1052 Belgica

Discovery
- Discovered by: E. Delporte
- Discovery site: Uccle Obs.
- Discovery date: 15 November 1925

Designations
- Pronunciation: /ˈbɛldʒɪkə/
- Named after: Belgium (country)
- Alternative designations: 1925 VD · 1965 UO_{1} A908 TB
- Minor planet category: main-belt · Flora

Orbital characteristics
- Epoch 16 February 2017 (JD 2457800.5)
- Uncertainty parameter 0
- Observation arc: 108.27 yr (39,545 days)
- Aphelion: 2.5565 AU
- Perihelion: 1.9166 AU
- Semi-major axis: 2.2366 AU
- Eccentricity: 0.1431
- Orbital period (sidereal): 3.34 yr (1,222 days)
- Mean anomaly: 120.60°
- Mean motion: 0° 17^{m} 40.92^{s} / day
- Inclination: 4.6949°
- Longitude of ascending node: 99.631°
- Argument of perihelion: 297.54°
- Known satellites: 1

Physical characteristics
- Dimensions: 9.785±0.123 km 10.406±0.077 km 10.94 km (derived) 11±2 km
- Synodic rotation period: 2.70933±0.0003 h 2.7097±0.0001 h 2.7097±0.0001 h
- Geometric albedo: 0.20 (assumed) 0.2734±0.0736 0.301±0.028
- Spectral type: B–V = 0.900 U–B = 0.540 S (Tholen) · S (SMASS) S
- Absolute magnitude (H): 11.97 · 12.09±0.25 · 12.17±0.05

= 1052 Belgica =

Main-belt asteroid

1052 Belgica, provisional designation , is a binary Florian asteroid from the inner regions of the asteroid belt, approximately 10 kilometers in diameter.
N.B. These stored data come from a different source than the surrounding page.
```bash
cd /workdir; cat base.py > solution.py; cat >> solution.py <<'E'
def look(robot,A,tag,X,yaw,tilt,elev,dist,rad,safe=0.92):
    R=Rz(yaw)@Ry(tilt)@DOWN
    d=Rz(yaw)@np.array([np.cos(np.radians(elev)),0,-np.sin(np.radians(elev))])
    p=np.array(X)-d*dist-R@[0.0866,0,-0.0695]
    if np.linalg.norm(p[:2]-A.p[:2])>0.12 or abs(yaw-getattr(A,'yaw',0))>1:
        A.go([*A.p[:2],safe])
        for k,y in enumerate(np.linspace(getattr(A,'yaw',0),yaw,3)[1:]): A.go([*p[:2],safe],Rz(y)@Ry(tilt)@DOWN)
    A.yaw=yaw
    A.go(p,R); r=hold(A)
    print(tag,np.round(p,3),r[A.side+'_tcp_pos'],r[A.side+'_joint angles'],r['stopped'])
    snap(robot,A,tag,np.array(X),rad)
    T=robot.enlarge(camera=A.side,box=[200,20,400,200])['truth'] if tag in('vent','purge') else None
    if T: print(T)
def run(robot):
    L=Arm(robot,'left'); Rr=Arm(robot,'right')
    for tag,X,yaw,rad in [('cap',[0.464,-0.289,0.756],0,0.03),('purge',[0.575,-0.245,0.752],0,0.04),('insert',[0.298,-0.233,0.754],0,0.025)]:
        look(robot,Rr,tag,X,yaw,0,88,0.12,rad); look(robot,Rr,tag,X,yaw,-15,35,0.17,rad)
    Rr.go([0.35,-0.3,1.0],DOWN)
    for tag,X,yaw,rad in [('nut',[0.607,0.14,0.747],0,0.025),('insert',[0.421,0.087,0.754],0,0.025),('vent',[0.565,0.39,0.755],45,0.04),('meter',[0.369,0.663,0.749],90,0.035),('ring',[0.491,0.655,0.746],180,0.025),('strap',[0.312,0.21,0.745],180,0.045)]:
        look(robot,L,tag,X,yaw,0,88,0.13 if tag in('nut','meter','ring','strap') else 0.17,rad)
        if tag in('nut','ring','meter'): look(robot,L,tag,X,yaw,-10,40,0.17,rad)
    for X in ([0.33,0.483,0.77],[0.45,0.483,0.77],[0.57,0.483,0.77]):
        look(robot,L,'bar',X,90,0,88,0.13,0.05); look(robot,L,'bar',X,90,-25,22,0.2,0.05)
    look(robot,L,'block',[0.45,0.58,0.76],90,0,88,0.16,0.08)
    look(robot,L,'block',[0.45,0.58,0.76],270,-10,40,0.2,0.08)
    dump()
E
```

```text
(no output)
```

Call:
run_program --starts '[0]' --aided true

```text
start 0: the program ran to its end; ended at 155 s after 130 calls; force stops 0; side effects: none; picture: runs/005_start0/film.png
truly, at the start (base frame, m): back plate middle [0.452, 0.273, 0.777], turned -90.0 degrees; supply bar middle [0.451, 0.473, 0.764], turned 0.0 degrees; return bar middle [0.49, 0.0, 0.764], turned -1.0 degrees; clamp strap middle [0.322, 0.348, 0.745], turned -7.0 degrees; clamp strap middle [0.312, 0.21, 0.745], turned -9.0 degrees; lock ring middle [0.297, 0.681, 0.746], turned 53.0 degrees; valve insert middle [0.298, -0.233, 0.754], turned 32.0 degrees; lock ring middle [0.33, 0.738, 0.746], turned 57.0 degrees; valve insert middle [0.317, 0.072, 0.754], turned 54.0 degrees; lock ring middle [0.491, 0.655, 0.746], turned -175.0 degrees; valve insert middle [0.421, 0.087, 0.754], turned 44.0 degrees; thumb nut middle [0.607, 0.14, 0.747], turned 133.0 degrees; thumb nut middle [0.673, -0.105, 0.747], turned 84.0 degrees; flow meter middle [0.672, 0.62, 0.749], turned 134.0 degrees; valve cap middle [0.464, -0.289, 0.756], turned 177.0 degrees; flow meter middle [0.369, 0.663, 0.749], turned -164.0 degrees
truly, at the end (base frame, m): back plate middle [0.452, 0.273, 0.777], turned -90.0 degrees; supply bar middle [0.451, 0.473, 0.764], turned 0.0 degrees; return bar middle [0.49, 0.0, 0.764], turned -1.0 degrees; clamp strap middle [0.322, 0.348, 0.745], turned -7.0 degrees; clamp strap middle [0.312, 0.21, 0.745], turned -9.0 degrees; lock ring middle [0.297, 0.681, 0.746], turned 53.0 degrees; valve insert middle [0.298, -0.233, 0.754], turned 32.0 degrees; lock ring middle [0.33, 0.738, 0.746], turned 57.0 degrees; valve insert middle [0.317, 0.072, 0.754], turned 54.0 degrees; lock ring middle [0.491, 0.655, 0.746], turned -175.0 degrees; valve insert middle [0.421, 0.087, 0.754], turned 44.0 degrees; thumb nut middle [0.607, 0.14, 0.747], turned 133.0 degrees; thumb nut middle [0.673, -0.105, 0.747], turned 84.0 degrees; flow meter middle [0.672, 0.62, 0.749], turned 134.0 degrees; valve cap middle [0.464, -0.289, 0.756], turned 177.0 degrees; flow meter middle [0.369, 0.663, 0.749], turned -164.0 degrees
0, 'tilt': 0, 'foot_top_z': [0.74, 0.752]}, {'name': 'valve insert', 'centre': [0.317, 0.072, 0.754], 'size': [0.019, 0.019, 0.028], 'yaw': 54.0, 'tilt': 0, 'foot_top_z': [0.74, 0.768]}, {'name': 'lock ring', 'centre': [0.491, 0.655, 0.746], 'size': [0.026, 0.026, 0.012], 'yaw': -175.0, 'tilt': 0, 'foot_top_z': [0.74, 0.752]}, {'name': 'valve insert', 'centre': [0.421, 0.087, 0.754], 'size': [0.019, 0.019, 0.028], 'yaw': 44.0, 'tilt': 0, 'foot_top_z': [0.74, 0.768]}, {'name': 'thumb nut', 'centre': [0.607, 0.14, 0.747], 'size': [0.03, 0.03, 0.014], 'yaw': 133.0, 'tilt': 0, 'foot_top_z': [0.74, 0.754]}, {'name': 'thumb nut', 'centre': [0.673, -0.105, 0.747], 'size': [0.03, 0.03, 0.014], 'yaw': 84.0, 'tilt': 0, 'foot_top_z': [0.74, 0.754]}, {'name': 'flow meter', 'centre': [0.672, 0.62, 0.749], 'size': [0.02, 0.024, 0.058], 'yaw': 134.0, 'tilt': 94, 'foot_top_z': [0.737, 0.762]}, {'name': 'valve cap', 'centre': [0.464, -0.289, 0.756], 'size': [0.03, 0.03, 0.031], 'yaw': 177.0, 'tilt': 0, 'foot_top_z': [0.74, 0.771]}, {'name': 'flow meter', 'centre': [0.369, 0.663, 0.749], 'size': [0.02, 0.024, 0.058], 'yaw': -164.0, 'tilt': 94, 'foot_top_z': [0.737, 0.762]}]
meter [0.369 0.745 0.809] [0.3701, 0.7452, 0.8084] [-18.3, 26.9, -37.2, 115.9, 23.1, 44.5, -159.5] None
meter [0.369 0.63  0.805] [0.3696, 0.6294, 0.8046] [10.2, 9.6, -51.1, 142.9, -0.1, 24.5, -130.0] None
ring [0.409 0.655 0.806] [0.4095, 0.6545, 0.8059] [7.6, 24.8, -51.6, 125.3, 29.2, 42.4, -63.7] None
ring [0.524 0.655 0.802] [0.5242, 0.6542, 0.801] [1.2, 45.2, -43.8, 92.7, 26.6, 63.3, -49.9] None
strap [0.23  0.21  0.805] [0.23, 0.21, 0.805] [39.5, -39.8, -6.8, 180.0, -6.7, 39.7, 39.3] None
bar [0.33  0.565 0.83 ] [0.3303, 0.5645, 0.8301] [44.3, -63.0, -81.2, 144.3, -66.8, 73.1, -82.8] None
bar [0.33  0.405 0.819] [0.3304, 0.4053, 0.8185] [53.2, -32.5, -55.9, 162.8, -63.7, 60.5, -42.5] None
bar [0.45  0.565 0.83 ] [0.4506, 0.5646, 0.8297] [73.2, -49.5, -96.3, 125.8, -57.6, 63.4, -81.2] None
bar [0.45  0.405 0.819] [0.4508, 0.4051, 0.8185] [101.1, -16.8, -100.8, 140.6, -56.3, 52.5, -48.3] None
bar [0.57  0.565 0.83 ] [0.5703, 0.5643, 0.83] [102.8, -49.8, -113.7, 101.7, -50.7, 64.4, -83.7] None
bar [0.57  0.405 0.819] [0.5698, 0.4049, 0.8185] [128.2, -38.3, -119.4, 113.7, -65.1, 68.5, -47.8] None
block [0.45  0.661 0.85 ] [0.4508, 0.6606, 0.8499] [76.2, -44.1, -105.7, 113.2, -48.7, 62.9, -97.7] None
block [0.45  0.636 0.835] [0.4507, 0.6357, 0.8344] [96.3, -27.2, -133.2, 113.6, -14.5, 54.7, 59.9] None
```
It was discovered on 15 November 1925, by Belgian astronomer Eugène Delporte at Uccle Observatory in Belgium. It was the first minor planet discovered at Uccle Observatory, after which the minor planet 1276 Ucclia was named.

1052 is named after the Western European state of Belgium.

== Classification and orbit ==

Belgica is a member of the Flora family, one of the largest groups of stony asteroids in the main-belt. It orbits the Sun at a distance of 1.9–2.6 AU once every 3 years and 4 months (1,222 days). Its orbit has an eccentricity of 0.14 and an inclination of 5° with respect to the ecliptic. Belgica was first identified as at Heidelberg in 1908. The body's observation arc begins with its first used observation taken at Uccle/Bergedorf in 1933, or 8 years after its official discovery at Uccle.

== Physical characteristics ==

In both the Tholen and SMASS taxonomy, Belgica is classified as a common stony S-type asteroid.

=== Rotation period ===

Between December 2012, and January 2013, photometric observations of Belgica were taken at several observatories in Italy, the Czech Republic, Spain and the United States by astronomers Luis Martinez, Lorenzo Franco, Andrea Ferrero, Petr Pravec, and Stefano Padovan. They gave three concurring lightcurves with a rotation period of 2.709 hours and a brightness variation of 0.08 to 0.10 magnitude, indicating a nearly spheroidal shape for the asteroid's body (U=2/3/n.a.).

=== Satellite ===

The photometric observations also revealed, that Belgica is a binary system with an asteroid moon, approximately 36% the diameter of its primary, orbiting it every 47.26±0.02 hours. Johnston's archive derives a diameter of 3.53 kilometers and estimates a semi-major axis of 34 kilometer for the moon.

=== Diameter and albedo ===

According to the survey carried out by NASA's Wide-field Infrared Survey Explorer with its subsequent NEOWISE mission, Belgica measures 9.78 and 10.406 kilometers in diameter and its surface has an albedo of 0.301 and 0.273, respectively, while the Collaborative Asteroid Lightcurve Link assumes a standard albedo for stony asteroids of 0.20 and derives a diameter of 10.94 kilometers with an absolute magnitude of 12.17. This agrees with the estimated diameter of 11±2 kilometers by Franco et al.

== Naming ==

This minor planet was named in honor of the state of Belgium. The name "Belgica" was suggested during the height of World War I by American astronomer Joel Hastings Metcalf, but the Director of the German Astronomisches Rechen-Institut in Berlin, Fritz Cohn, rejected the proposal based on political considerations, as Belgium was occupied by German troops at the time.

In his Dictionary of Minor Planets Names, astronomer Lutz Schmadel described this piece of history involving minor planet names in detail. Naming citation was first mentioned in The Names of the Minor Planets by Paul Herget in 1955 (H 100).